Overall, the Department of Education is being asked for savings of just one per cent over the four years of the spending review. This includes reductions of a third in the back office administration, sharp cuts in building works, and the abolition of education quangos - the General Teaching Council for England, Becta, and the Qualifications and Development Agency. But universities in England are to face a 40% cut to their teaching budgets and colleges a 25% cut.

The Education Maintenance Allowance - handed to disadvantaged 16 to 19-year-olds to encourage them to continue their schooling – will also be scrapped in favour of more “targeted support”. This means that the new payment will be directed at the most needy among those who currently get the allowance.

The schools budget is being increased from £35billion to £39bn a year, and the Coalition has also pledged a spend £2.5bn on a “pupil premium” to encourage the best schools to admit pupils from poor backgrounds. In addition, the poorest children will also be given access to 15 hours worth of free childcare every week.

Although Labour’s £55bn Building Schools for the Future programme has been abolished, the Coalition has pledged to spend £15.8bn improving and refurbishing the school estate.

The teaching budget for England's universities will fall from £7.1bn to £4.2bn per year - a big reduction - but one which is lower than had been predicted by universities. The cuts will fall largely on the humanities because the government had already promised to protect science, technology and maths.

Education Secretary Michael Gove said: "The size of the deficit means we have had to make tough decisions.

"There will be many savings across the department but the coalition government is committed to improving education for all. That's why we're protecting the frontline, handing power to teachers and introducing a pupil premium for the poorest."

Christine Blower, general secretary of the National Union of Teachers, said the cuts would have a devastating impact on vital public services including education.

"The government may talk about protecting schools, but schools are not protected and nor are local authorities," she said.

"Attacks are already being made on additional education funding outside of the core schools budget, with vital front line services to schools already under threat.

"Teachers are faced with a pay freeze and cuts to pensions which mean they have to work longer for less."

Main Points for the Department for Education:

  • Real terms increases of 0.1 per cent in each year of the Spending Review for the 5 to 16s school budget, including a £2.5 billion pupil premium. Underlying per pupil funding will be maintained in cash terms;
  • Extending 15 hours a week of early years education and care to all disadvantaged two year olds from 2012-13, and maintaining the universal entitlement to 15 hours for all three and four year olds implemented by the Coalition Government;
  • Sure Start services will be maintained in cash terms, including new investment in Sure Start health visitors, and Sure Start will be refocused on its original purpose of improving the life chances of disadvantaged children;
  • £15.8 billion of capital funding over the Spending Review period.

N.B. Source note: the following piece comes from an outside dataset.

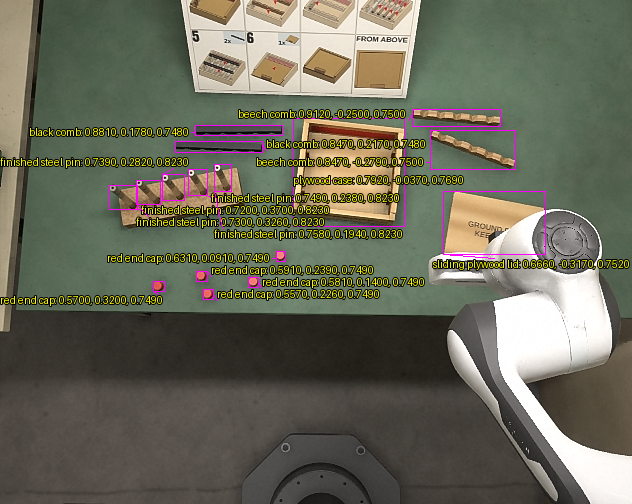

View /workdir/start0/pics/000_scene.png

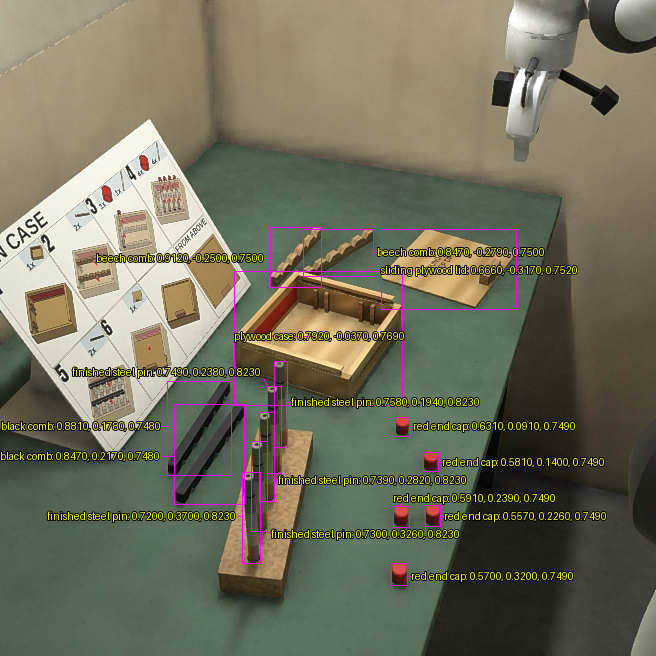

The Government will rebuild or refurbish over 600 schools from the Building Schools for the Future (BSF) and Academies programme. The decision to end BSF will allow new capital to be focused on meeting demographic pressures and addressing maintenance needs; and
  • Overall resource savings in DfE’s non-schools budget of 12 per cent in real terms by 2014-15, contributing to overall DfE savings of 3 per cent in real terms. This will be achieved by cutting administration and back offce costs, reducing 16 to 19s unit costs, focusing the support currently provided by Education Maintenance Allowances (EMAs) on the most disadvantaged children in the context of raising the participation age to 18, and rationalising and ending centrally directed programmes for children, young people and families.